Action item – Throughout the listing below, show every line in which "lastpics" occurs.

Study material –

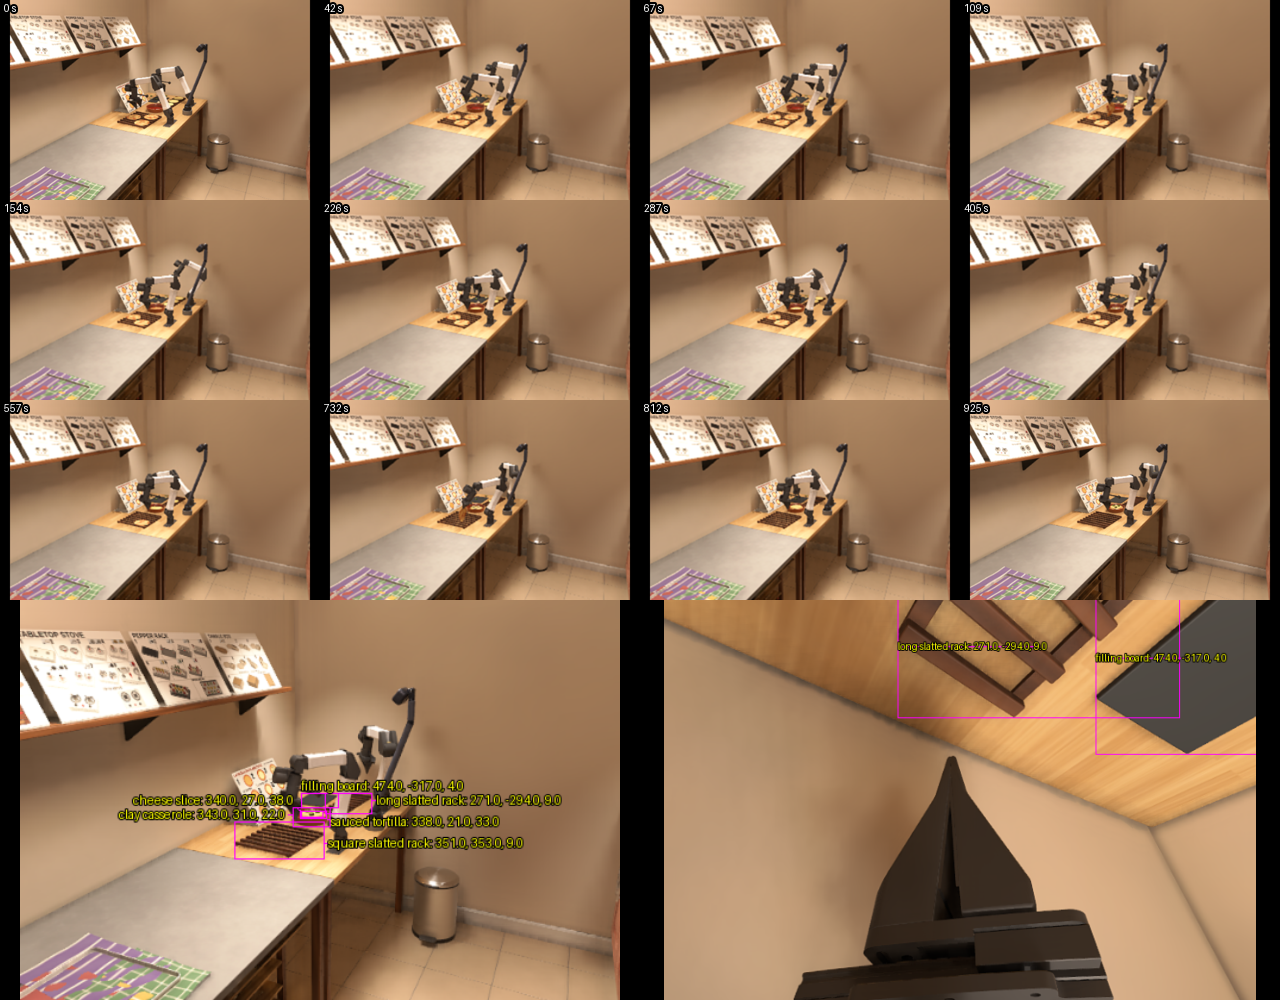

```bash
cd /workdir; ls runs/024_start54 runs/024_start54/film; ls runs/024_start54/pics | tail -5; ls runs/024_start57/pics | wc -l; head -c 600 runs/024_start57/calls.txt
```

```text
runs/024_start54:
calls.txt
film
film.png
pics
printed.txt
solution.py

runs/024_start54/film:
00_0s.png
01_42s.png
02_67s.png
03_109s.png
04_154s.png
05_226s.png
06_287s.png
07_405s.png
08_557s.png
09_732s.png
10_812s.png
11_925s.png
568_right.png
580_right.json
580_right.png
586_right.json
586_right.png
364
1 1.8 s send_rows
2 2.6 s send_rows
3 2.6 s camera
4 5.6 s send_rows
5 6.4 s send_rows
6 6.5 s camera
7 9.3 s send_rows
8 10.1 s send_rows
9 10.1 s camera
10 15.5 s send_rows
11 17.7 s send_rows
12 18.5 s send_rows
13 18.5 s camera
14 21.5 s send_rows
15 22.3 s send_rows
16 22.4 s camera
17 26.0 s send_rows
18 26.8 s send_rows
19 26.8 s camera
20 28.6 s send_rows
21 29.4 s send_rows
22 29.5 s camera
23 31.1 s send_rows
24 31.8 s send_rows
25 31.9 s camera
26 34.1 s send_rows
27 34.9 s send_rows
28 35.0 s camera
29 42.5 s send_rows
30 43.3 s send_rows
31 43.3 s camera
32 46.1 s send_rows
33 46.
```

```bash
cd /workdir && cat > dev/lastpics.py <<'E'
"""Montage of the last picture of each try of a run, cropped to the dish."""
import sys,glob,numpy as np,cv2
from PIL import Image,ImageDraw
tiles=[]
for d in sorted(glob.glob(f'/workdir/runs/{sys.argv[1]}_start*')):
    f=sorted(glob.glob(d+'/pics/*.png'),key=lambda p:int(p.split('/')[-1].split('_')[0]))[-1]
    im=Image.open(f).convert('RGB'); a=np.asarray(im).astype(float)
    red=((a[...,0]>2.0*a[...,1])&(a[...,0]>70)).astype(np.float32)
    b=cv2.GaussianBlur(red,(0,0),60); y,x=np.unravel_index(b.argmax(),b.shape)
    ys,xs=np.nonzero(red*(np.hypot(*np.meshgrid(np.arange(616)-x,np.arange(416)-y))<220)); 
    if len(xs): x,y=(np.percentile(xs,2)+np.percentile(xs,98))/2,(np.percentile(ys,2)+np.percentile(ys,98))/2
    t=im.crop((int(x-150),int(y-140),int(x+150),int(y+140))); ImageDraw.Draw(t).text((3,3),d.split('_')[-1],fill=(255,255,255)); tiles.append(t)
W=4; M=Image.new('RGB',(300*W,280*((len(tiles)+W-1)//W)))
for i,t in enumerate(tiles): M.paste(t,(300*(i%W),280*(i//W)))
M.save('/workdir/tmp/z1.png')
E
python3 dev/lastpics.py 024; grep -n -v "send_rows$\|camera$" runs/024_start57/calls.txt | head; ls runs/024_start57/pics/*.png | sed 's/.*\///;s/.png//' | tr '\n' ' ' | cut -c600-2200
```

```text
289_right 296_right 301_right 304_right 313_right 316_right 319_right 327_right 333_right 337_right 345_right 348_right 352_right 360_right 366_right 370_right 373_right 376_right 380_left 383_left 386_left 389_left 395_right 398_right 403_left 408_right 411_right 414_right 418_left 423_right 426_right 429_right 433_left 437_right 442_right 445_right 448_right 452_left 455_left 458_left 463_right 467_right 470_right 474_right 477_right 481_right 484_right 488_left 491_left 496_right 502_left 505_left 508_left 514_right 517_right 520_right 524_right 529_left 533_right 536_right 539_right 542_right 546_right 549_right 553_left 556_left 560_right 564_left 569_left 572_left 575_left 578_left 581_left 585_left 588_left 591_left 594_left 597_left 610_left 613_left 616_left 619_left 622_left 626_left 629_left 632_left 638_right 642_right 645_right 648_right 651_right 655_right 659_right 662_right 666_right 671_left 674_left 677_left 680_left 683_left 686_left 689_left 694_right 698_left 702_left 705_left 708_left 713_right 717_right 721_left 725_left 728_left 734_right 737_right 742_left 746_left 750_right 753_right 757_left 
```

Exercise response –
cd /workdir && cat > dev/lastpics.py <<'E'
python3 dev/lastpics.py 024; grep -n -v "send_rows$\|camera$" runs/024_start57/calls.txt | head; ls runs/024_start57/pics/*.png | sed 's/.*\///;s/.png//' | tr '\n' ' ' | cut -c600-2200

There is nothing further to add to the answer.